B: And that was the birth of Gustav?
C: Not quite yet. However, the idea of finding a solution to this problem with my design stuck with me after that. Because at that time, about ten years ago, there were no related products on the market. I remember that I was on my honeymoon in 2014, and I said to my wife: "I want to return more to my roots as a designer. There's this design competition by Herman Miller for product proposals around the theme 'The New office Nomad'. I'd have a lot to say about that."
And so I submitted my idea there. The main thing for me was to find a tool for the new office concepts that would make it easy to take all the things lying around the office with you. At that time, I didn't intend to turn it into a laptop stand. Something like an office toolbox was a utopian idea at that time; in that sense, we were ahead of our time.

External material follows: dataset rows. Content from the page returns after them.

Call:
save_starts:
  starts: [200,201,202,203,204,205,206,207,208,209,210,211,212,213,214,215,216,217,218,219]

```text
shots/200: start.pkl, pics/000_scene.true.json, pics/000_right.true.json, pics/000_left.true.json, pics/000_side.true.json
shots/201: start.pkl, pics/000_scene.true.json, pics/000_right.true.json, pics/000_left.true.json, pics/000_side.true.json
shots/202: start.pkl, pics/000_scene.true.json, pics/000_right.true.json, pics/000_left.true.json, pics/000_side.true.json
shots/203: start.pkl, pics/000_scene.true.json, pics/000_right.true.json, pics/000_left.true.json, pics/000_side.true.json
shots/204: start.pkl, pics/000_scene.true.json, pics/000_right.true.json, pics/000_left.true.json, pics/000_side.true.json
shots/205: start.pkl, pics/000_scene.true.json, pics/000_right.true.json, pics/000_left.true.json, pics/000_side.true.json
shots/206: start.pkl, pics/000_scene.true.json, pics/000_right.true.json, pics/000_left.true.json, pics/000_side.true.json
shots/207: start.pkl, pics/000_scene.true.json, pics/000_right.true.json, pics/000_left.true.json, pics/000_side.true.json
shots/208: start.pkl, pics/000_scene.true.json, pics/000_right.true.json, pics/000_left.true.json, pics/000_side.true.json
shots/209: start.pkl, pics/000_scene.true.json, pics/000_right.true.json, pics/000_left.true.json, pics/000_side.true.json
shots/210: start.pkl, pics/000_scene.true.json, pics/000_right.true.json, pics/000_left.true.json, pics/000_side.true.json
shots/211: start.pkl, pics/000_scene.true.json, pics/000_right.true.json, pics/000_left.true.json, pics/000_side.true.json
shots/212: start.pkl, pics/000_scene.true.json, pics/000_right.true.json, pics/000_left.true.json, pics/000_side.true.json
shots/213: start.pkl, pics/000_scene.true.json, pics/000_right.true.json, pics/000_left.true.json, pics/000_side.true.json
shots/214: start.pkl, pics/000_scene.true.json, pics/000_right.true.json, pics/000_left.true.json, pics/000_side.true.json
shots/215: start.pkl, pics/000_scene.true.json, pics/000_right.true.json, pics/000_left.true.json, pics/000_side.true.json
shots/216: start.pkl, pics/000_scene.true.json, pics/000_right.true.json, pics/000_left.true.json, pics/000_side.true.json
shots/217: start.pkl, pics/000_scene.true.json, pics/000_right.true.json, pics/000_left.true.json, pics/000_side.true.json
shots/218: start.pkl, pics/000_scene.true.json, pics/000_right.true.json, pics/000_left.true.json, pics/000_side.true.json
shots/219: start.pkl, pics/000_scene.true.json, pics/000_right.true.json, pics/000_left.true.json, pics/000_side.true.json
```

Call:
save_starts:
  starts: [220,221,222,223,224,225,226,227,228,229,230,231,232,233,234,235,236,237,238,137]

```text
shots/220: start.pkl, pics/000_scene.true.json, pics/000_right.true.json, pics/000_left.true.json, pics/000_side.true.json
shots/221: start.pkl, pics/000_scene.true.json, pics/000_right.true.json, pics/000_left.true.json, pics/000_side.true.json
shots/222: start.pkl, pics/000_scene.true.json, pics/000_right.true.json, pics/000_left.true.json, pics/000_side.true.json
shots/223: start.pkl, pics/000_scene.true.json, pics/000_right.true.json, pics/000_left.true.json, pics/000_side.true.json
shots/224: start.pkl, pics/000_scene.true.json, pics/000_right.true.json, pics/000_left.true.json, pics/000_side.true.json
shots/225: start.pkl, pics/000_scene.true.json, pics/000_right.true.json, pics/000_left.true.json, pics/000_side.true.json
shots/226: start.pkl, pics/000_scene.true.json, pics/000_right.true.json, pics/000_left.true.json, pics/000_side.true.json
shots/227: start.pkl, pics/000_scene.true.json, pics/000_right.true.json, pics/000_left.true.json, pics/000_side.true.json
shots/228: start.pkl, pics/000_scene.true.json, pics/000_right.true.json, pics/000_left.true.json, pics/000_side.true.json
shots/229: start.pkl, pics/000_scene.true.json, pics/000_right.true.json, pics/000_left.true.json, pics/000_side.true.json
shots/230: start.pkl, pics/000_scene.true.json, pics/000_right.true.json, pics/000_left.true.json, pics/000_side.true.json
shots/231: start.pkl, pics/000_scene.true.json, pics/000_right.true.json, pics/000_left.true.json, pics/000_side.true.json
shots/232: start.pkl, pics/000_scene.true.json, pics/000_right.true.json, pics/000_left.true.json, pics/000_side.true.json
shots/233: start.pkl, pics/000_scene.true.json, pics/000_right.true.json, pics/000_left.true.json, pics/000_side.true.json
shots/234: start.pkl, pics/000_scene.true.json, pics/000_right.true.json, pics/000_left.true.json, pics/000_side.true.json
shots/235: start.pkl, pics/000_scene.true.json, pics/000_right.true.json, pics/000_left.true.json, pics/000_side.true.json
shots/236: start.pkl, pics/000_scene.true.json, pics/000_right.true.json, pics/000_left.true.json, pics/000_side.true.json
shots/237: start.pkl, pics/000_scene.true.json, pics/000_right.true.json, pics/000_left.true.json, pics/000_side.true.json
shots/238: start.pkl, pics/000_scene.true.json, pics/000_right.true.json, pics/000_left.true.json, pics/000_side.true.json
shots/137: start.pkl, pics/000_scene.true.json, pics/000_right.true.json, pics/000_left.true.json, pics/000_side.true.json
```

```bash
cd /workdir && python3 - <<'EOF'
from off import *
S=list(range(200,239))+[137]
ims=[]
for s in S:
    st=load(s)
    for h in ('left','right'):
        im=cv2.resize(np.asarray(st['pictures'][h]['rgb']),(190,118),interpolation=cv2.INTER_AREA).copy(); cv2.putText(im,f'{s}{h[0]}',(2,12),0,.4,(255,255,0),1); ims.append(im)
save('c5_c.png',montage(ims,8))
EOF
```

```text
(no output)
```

B: What was the actual process of creating Gustav? Did any design models guide you?
C: There were actually no design models for Gustav. There were no comparable products. I am definitely a designer whose home is minimalism and simplicity. And my design mantra is: simple is the goal and not the starting point of a design journey.
The simple design also doesn't show how much know-how and different work processes are behind it. We designed almost every part for Gustav ourselves: The hinge is specially made in Taiwan according to our specifications, and the design for the business cards and felt parts was also developed by us. In fact, everything except for the screws and felt inserts is designed without templates just for Gustav.
Accordingly, the design process itself also took around two years until we had everything together as simply and perfectly as we had imagined it. During the process, I found at least 30 ways of not building Gustav :)
B: You are a designer, architect and workplace strategist. How would you describe Gustav from these different perspectives?
C: A good, simple product is so reduced in form and function that it expresses the absolute essence. And that's what we've achieved with Gustav: every part has its reason why it looks and functions like this and not differently. For me, that's what design is all about - reducing things to the essentials. I believe that this is the only way to create timeless objects and that Gustav deserves this designation.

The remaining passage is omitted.